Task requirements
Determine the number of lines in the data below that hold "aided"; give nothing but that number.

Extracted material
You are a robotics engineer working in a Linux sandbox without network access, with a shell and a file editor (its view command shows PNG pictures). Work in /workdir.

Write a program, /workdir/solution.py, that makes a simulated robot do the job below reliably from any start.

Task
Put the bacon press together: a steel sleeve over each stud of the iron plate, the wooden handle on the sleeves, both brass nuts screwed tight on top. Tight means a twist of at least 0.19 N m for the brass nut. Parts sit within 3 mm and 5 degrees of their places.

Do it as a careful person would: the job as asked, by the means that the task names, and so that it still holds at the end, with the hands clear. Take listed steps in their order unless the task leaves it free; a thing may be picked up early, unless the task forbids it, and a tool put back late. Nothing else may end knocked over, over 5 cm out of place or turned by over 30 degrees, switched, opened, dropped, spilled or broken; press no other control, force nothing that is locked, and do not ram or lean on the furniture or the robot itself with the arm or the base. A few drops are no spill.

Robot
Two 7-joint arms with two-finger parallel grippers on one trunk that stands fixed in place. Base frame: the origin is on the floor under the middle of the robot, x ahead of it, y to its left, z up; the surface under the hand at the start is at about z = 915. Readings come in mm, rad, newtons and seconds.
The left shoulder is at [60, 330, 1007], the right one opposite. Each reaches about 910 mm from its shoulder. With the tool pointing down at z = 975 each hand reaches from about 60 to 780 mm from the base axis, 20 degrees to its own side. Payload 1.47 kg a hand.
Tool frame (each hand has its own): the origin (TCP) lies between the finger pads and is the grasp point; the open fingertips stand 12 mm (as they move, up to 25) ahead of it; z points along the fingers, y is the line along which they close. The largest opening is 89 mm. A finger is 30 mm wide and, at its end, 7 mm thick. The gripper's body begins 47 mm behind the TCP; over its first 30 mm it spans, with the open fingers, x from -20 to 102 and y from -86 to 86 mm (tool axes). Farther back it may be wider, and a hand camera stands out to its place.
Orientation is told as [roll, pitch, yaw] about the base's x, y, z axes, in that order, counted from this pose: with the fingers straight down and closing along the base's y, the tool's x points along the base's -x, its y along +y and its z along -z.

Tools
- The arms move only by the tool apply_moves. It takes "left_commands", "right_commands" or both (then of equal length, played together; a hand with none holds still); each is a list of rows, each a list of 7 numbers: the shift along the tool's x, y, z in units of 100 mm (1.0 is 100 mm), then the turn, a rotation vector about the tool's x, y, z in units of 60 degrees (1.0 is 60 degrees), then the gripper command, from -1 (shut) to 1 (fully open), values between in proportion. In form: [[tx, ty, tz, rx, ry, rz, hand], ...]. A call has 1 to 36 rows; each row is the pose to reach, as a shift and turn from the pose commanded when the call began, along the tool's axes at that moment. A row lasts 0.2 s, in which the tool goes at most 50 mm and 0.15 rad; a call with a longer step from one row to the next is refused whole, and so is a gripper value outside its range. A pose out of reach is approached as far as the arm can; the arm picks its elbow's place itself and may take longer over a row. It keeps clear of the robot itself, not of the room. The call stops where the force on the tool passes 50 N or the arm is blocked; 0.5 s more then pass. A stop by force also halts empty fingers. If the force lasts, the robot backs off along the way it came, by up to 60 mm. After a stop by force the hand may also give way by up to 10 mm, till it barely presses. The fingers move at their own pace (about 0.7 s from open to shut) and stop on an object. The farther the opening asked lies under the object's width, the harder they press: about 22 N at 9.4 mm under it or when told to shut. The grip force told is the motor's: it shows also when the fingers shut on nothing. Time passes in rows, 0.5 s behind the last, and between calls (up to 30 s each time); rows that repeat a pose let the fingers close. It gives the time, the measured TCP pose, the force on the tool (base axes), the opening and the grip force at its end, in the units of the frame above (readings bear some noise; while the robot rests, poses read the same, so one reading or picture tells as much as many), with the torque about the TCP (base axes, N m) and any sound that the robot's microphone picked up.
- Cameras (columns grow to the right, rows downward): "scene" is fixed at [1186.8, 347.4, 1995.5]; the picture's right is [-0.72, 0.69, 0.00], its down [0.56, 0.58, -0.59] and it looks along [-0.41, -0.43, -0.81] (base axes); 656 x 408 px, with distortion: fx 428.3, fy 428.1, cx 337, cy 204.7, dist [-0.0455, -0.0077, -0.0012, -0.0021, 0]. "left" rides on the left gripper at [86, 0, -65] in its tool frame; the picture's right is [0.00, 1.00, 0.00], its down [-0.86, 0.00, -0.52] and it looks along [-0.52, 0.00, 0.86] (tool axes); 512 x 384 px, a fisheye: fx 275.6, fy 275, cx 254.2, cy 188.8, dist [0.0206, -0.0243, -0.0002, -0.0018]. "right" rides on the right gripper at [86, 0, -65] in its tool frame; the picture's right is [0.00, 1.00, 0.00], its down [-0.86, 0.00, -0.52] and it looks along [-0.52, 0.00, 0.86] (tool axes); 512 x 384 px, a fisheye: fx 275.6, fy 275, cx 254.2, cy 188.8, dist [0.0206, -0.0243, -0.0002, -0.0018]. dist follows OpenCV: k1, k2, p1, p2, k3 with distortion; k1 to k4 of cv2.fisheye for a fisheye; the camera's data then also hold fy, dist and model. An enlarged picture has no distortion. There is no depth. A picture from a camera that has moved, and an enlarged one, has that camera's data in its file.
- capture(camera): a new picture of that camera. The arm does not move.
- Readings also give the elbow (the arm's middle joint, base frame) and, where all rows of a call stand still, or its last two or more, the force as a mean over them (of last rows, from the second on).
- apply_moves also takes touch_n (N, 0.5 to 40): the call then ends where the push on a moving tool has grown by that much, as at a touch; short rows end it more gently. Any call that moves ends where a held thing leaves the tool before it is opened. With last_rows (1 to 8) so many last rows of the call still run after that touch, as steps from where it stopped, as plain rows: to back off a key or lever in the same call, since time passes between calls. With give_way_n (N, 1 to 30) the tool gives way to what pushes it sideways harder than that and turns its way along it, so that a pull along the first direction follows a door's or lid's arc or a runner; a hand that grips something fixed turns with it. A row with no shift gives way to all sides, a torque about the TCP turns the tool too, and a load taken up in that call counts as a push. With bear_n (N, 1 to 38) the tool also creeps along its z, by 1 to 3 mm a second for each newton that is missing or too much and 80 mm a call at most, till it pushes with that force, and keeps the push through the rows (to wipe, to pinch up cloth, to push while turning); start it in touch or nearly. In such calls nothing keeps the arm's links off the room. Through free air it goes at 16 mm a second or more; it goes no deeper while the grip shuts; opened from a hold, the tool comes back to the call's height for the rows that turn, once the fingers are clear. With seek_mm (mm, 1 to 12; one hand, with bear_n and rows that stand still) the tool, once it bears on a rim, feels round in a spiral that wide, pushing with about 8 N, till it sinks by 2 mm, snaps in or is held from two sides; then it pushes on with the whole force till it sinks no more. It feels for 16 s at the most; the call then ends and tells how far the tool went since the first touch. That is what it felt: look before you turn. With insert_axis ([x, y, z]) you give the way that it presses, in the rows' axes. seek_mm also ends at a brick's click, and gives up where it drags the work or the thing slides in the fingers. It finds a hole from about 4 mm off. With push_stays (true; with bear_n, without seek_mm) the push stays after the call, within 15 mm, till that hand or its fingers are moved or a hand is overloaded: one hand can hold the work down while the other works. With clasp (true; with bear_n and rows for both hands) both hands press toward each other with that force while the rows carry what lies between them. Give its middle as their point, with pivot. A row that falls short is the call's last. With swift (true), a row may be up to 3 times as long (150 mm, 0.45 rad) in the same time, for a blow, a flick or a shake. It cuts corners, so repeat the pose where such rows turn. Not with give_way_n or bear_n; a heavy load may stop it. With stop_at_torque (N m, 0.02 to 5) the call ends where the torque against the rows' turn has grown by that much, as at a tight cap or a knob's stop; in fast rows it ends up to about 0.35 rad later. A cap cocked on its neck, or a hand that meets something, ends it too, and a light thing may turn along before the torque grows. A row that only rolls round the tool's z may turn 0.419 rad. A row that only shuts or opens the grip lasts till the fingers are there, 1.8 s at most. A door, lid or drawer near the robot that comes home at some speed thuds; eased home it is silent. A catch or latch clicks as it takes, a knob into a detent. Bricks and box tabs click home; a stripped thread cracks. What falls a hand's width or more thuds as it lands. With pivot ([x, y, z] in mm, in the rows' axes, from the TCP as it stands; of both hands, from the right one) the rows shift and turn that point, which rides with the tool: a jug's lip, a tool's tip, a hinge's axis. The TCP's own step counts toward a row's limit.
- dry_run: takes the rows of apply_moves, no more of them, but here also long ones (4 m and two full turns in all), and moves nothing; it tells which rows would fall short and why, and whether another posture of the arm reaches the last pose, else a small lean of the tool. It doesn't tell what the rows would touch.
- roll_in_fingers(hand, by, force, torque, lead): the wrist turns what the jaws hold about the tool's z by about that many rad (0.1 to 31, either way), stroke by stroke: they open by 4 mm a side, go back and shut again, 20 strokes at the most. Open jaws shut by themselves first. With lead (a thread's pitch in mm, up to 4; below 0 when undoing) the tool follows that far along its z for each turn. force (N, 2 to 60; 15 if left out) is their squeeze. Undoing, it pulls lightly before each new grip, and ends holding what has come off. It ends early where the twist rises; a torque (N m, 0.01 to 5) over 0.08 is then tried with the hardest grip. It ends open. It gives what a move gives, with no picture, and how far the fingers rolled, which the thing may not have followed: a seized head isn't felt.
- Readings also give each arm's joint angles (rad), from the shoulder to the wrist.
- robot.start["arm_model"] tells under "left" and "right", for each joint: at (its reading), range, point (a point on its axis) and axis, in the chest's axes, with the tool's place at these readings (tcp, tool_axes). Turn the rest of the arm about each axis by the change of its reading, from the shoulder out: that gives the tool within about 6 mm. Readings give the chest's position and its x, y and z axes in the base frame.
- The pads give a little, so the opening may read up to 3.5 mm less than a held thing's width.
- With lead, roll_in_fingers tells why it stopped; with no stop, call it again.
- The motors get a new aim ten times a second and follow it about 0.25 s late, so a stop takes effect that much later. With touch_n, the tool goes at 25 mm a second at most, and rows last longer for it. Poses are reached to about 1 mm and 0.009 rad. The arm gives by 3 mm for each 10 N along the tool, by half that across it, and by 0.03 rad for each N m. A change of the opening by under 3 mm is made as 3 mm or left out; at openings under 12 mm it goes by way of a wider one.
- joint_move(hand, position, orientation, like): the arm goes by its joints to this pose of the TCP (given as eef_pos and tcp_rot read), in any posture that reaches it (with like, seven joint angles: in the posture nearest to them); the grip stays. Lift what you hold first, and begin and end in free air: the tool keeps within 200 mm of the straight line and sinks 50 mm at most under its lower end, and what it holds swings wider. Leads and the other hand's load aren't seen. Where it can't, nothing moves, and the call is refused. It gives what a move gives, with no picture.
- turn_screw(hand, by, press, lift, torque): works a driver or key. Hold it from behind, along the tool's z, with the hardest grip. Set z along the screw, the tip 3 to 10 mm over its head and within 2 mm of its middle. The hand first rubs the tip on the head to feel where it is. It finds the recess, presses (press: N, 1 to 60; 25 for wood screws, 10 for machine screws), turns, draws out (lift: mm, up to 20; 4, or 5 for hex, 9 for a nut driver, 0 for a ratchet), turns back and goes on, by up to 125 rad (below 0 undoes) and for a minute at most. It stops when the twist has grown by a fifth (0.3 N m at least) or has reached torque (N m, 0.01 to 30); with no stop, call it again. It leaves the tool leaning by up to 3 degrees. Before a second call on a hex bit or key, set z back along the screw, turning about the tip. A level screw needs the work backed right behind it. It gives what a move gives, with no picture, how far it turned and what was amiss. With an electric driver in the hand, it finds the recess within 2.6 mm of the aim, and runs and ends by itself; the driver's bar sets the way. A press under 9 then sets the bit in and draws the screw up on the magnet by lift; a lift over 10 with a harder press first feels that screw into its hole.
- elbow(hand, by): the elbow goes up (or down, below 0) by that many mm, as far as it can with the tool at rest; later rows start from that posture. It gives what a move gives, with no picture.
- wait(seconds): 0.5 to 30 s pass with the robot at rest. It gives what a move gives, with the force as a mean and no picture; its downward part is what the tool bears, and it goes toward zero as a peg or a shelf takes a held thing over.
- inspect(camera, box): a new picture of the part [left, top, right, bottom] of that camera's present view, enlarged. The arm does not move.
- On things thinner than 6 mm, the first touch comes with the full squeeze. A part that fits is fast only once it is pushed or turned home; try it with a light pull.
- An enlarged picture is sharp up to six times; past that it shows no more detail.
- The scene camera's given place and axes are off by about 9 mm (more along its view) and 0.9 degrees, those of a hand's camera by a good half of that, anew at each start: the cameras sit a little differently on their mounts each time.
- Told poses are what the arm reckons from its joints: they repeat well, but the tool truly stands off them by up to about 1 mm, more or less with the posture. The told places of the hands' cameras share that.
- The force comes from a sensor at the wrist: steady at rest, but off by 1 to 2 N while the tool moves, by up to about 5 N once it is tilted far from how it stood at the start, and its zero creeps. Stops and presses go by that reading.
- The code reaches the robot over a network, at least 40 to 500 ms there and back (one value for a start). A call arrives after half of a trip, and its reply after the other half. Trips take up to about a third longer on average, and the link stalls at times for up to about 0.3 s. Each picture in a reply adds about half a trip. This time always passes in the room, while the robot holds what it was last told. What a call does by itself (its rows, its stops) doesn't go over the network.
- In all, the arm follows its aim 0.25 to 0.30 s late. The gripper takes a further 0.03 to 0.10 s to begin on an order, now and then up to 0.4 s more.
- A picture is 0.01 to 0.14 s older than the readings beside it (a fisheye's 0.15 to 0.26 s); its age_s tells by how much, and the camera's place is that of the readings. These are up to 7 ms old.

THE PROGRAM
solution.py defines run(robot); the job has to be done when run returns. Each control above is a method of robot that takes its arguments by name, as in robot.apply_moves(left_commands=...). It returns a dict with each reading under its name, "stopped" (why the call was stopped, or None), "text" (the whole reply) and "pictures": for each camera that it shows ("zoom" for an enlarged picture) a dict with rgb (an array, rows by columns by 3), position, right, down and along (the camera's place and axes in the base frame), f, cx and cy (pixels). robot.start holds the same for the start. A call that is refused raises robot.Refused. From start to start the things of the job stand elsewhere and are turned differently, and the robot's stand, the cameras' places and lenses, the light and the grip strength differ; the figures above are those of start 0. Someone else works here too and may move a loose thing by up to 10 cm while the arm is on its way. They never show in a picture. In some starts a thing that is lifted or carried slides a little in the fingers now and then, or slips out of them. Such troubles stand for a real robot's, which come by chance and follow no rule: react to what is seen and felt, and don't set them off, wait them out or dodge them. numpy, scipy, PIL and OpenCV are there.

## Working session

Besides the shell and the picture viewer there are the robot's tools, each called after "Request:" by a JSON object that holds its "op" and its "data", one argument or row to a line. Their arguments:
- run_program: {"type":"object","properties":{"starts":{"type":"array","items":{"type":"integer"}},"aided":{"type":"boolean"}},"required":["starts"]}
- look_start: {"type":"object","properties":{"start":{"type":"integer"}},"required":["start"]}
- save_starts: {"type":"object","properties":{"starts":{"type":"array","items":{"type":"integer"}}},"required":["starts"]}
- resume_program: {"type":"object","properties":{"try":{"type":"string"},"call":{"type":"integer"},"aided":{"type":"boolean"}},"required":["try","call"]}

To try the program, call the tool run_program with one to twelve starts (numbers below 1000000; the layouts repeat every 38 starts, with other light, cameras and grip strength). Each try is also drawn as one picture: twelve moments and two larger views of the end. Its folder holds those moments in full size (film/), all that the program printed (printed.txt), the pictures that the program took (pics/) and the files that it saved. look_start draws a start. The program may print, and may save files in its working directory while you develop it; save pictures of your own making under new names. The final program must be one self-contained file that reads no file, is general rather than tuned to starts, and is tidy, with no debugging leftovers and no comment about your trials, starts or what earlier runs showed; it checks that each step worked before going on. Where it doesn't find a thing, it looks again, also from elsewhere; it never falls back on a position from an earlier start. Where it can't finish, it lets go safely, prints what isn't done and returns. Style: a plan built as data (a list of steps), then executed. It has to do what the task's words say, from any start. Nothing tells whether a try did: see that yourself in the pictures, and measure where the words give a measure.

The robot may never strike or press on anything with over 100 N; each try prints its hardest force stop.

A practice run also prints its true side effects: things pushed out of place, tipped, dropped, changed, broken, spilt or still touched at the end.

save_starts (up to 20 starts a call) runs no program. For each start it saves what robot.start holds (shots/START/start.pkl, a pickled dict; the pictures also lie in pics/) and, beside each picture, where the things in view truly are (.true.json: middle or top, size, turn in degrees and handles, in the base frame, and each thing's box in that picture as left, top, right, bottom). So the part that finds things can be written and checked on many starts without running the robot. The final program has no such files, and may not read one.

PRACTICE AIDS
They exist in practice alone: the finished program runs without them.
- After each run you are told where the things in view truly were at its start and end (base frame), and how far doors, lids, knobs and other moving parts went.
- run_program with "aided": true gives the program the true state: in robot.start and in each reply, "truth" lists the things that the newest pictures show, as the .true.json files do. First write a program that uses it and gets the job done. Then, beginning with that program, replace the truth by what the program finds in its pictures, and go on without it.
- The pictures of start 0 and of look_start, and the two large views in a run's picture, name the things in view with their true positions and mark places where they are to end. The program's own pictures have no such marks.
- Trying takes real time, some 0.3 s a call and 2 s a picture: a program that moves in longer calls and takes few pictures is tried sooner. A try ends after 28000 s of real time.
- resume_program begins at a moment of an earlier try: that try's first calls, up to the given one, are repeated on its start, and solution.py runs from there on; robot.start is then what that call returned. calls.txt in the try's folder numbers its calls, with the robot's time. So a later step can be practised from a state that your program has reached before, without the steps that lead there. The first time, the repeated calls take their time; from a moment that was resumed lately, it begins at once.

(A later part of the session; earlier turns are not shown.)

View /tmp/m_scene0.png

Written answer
3